Гордеев вспомнил дела своих сокамерников, с которыми ему удалось ознакомиться. Это - Скрипач. Скромный мальчик из хорошей еврейской семьи. Однажды вспылил и убил родного папу. Его, понятно, - в психиатричку, на обследование. Оказалось - совершенно нормален. Просто папа запрещал сынуле встречаться с "гойками", а тот, как на грех, влюблялся в девушек ярко выраженной славянской внешности.
- Иди сюда, Скрипачок, мы тебе на зоне еще найдем "машку" с пейсами! - засмеялся кто-то из окружения пахана. - А ты, Щетка, парня больше не трогай. Он тебе уже доказал, что он нормальный мужик - не черт, не петух, не фраер. Че ты к нему вяжешься.
- Нравится он мне! - дерзко ответил волосатый.
- А нравится - разворачивайся и нагибайся!
Щетка свирепо сверкнул глазами и уполз на свои нары, престижные, неподалеку от паханских.
- Ну, Румын, затаил он на тебя зло, - заметил Корень. - Больно много языком мелешь. Ты, Щетка, не до смерти его убивай, если вздумаешь, уж больно сказки у него занятные.
Щетка, вспомнил Гордеев, - "грузчик". Таких еще назыают акулами. Эти люди на зоне убивают людей по приказу вора в законе. Сколько смертей на их совести - никто не считает. Глумиться над "грузчиком" будет только полный идиот.
- А ты, Румын, базлай, да потише. А то, может, и ты ему сам вместо Скрипача сгодишься? - осадил шутника Корень.
В спокойном сознании своей силы он поманил новенького пальцем. Изображая робость, Гордеев слез со своих нар и пошел к окну, на царскую перину.
- Садись.

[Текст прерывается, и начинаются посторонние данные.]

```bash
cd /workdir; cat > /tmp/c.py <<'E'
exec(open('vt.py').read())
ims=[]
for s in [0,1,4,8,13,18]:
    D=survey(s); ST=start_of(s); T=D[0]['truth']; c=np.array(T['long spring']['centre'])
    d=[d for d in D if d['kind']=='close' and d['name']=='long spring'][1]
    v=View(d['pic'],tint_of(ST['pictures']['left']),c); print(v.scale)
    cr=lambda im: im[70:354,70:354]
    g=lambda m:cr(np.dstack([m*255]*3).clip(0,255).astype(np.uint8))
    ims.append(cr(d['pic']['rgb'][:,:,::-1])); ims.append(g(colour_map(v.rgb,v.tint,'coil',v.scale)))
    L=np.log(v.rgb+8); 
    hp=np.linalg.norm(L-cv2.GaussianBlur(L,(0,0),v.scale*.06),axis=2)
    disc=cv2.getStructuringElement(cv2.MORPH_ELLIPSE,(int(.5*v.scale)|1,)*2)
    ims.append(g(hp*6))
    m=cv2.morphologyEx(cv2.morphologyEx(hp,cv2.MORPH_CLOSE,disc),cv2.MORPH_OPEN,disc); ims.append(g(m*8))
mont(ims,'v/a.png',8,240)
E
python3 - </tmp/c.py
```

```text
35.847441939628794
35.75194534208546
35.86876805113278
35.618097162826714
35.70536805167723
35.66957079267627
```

Обзовись, порадуй нас какой-нибудь историей.
Гордеев, притворно запинаясь, протараторил свою фамилию, статью, которую ему шьют, рассказал про предпринимателей, не утаил, что газету делать не собирался, а деньги потратил на итальянские туфли.
- Быстрый ты больно. Вот и попался, - сделал вывод пахан. Вся камера с интересом ждала решения главного. Что он скажет, то и будет. Захочет - покуражатся уголовники над новеньким. Захочет - отдадут ему весь общак. Старый вор роль свою держал справно, знакомство с Гордеевым никак не выдавая, Юрию даже на минуту показалось, что Корень и забыл о вчерашнем уговоре.
- Ольховский, значит, - задумчиво протянул Румын. - А кличут как?
- Дмитрий, - ответил Гордеев, глядя ему в глаза.
- Прозываешься как, чертяка!
- Ты, Румын, что-то бойкий сегодня очень, - лениво взглянул на него Коренев. - Может быть, у тебя тепловой удар приключился? Нормального мужика в черти рядить, или забыл, как тебя тут по всей камере пинали?
- Я сдох бы, а не сдался. А этого - чуть припугни, и он пошел парашу вылизывать.
- Как бы тебе самому в параше не охладиться, - неожиданно сказал Скрипач.
- Ты, Скрипачок, не больно-то много на себя бери. Как бы самому в дерьмо рожей не ткнуться! - вскочил Румын.
- Спокойно! - поднял руку пахан. - Пожмите друг другу руки, улыбнитесь - нам нечего делить. Сначала Скрипач и Румын. Теперь - Румын и новенький. Вот так.